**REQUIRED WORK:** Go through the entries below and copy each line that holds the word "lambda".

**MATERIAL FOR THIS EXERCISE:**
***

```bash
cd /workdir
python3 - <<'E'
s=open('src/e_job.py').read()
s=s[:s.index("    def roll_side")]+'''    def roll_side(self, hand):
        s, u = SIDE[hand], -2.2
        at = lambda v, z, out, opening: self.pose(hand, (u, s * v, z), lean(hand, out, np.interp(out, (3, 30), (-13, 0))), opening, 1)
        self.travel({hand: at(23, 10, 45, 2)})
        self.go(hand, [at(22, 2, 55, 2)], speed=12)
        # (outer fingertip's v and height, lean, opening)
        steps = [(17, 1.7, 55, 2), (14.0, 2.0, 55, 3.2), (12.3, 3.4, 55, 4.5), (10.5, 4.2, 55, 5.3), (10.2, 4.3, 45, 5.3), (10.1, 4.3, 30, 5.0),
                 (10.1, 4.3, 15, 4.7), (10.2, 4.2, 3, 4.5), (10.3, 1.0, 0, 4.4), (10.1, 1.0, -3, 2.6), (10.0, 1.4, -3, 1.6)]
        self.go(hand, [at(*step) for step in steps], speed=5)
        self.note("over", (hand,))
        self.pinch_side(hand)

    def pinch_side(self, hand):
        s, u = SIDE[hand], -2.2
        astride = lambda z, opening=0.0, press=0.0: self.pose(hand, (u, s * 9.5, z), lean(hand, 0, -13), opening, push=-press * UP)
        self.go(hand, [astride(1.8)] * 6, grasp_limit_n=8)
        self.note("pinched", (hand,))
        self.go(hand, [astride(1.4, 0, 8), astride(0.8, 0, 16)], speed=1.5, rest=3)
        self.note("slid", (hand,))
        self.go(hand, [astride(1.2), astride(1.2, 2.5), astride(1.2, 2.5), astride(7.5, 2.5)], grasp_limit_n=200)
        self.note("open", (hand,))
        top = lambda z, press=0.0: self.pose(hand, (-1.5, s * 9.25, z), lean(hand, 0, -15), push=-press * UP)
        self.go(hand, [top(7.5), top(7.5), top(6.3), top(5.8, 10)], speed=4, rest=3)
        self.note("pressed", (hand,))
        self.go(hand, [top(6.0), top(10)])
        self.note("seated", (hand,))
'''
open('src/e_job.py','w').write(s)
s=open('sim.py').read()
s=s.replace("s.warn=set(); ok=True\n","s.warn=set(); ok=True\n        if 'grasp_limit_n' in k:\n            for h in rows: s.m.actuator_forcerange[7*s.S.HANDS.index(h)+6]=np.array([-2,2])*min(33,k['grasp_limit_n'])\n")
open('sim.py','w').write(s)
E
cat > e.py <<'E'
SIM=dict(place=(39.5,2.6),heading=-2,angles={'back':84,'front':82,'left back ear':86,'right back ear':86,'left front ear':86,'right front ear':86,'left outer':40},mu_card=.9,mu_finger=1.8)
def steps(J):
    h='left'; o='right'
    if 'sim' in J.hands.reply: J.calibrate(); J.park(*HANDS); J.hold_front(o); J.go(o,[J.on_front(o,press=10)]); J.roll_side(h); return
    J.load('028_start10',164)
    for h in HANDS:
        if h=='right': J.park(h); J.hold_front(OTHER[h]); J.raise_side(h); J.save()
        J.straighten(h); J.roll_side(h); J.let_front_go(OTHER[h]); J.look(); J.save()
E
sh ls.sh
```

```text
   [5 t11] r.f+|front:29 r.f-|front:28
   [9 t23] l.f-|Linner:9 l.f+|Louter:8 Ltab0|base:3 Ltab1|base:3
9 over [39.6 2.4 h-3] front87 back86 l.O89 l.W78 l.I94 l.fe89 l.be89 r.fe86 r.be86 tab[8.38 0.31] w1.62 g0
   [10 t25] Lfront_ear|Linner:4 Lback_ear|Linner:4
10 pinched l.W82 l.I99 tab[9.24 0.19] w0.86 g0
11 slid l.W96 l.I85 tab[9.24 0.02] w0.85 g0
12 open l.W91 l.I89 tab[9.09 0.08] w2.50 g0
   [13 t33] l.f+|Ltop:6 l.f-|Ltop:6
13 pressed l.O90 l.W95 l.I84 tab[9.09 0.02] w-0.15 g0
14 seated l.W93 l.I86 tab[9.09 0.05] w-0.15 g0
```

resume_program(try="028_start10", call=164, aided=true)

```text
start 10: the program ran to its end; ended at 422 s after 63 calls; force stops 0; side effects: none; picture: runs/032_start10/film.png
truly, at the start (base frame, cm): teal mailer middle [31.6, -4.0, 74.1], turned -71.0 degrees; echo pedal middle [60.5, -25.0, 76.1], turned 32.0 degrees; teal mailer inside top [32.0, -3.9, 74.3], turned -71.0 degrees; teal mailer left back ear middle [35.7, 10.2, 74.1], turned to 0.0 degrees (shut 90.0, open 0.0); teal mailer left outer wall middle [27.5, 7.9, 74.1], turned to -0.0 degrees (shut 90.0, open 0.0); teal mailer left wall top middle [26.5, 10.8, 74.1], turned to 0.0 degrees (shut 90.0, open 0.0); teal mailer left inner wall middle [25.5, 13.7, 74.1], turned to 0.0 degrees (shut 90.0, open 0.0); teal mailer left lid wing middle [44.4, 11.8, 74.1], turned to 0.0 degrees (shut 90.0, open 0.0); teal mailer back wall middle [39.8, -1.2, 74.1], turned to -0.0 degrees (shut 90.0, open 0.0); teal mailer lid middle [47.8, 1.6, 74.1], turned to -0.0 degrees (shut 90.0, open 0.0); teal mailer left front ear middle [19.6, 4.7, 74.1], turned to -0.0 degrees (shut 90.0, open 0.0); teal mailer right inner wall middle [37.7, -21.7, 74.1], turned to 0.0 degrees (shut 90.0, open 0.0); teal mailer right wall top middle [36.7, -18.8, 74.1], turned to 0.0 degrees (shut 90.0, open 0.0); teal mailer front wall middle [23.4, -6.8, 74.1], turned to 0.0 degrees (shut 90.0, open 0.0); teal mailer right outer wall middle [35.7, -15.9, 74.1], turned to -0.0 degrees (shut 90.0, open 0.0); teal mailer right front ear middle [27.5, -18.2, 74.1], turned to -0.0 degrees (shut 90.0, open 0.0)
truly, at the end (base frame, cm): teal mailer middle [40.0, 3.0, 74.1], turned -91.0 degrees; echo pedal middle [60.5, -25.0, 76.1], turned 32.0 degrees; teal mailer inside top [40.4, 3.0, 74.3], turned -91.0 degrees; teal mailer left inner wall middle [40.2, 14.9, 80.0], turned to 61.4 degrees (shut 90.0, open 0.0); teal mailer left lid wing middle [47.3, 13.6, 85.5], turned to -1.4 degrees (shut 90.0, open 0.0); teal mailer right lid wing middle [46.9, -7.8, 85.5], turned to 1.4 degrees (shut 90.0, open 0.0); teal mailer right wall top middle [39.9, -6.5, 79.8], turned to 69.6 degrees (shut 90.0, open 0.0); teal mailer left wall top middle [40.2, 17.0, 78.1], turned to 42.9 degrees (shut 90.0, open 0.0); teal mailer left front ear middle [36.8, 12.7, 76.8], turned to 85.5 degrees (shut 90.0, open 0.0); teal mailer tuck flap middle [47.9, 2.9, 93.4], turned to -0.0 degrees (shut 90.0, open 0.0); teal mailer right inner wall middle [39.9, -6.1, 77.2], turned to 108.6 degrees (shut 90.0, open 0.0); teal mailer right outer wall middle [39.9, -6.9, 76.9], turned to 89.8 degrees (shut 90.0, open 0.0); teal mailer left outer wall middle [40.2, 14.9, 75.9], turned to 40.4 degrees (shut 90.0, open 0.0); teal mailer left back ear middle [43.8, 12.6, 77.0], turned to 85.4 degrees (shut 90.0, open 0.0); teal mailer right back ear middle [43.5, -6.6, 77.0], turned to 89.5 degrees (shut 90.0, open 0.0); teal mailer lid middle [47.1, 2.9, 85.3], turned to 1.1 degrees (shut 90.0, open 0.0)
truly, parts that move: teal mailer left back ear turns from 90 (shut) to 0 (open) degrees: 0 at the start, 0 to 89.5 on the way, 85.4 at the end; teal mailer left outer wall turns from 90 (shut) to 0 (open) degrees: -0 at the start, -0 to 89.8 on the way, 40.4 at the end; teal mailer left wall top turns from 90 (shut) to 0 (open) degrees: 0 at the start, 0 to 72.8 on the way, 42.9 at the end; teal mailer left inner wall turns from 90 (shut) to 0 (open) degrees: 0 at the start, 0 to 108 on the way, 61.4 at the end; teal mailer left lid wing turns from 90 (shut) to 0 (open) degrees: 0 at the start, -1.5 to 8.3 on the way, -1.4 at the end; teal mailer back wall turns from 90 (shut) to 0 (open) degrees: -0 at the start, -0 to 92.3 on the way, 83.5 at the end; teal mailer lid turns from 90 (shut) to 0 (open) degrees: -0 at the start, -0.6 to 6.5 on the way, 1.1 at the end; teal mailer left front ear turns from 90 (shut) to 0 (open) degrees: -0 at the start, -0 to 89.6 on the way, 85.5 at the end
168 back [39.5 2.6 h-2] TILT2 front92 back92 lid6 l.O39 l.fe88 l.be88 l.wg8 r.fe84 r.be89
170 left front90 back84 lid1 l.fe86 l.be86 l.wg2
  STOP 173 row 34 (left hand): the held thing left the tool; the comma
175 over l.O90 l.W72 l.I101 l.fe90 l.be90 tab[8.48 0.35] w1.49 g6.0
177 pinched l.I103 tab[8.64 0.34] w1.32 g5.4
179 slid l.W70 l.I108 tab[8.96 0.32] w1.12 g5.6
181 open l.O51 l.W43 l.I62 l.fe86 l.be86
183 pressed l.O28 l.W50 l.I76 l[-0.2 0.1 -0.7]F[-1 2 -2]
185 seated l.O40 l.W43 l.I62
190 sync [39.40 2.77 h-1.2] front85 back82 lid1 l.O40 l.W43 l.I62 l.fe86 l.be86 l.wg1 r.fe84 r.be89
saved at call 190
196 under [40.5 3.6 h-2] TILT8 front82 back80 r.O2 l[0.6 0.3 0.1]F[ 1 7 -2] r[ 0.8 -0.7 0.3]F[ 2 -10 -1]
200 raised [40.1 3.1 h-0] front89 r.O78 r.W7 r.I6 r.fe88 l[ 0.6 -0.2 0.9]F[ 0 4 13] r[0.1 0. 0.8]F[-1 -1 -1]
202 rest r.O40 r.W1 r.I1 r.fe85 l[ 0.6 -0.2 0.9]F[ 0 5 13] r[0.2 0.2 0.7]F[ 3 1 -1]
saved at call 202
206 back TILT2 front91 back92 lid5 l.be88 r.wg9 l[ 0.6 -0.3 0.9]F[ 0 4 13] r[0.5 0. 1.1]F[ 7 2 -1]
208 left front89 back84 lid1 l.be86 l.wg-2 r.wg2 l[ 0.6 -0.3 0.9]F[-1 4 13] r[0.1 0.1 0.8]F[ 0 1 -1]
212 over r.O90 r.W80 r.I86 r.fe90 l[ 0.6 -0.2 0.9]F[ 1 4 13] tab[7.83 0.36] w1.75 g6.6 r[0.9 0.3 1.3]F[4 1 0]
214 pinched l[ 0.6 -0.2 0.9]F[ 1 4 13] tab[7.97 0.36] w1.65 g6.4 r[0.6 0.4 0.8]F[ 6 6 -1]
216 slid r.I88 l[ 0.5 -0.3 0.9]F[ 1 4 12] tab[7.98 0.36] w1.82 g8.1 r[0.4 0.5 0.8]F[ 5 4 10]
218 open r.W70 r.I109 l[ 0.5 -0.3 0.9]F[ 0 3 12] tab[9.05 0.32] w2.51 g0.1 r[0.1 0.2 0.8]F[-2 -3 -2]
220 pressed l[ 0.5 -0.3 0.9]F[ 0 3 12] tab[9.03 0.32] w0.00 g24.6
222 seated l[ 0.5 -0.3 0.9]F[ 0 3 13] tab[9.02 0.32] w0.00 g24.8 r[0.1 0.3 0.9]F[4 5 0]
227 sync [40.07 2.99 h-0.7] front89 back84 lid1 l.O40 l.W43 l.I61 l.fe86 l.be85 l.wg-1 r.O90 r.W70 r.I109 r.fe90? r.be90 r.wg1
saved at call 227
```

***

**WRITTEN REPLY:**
        at = lambda v, z, out, opening: self.pose(hand, (u, s * v, z), lean(hand, out, np.interp(out, (3, 30), (-13, 0))), opening, 1)
        astride = lambda z, opening=0.0, press=0.0: self.pose(hand, (u, s * 9.5, z), lean(hand, 0, -13), opening, push=-press * UP)
        top = lambda z, press=0.0: self.pose(hand, (-1.5, s * 9.25, z), lean(hand, 0, -15), push=-press * UP)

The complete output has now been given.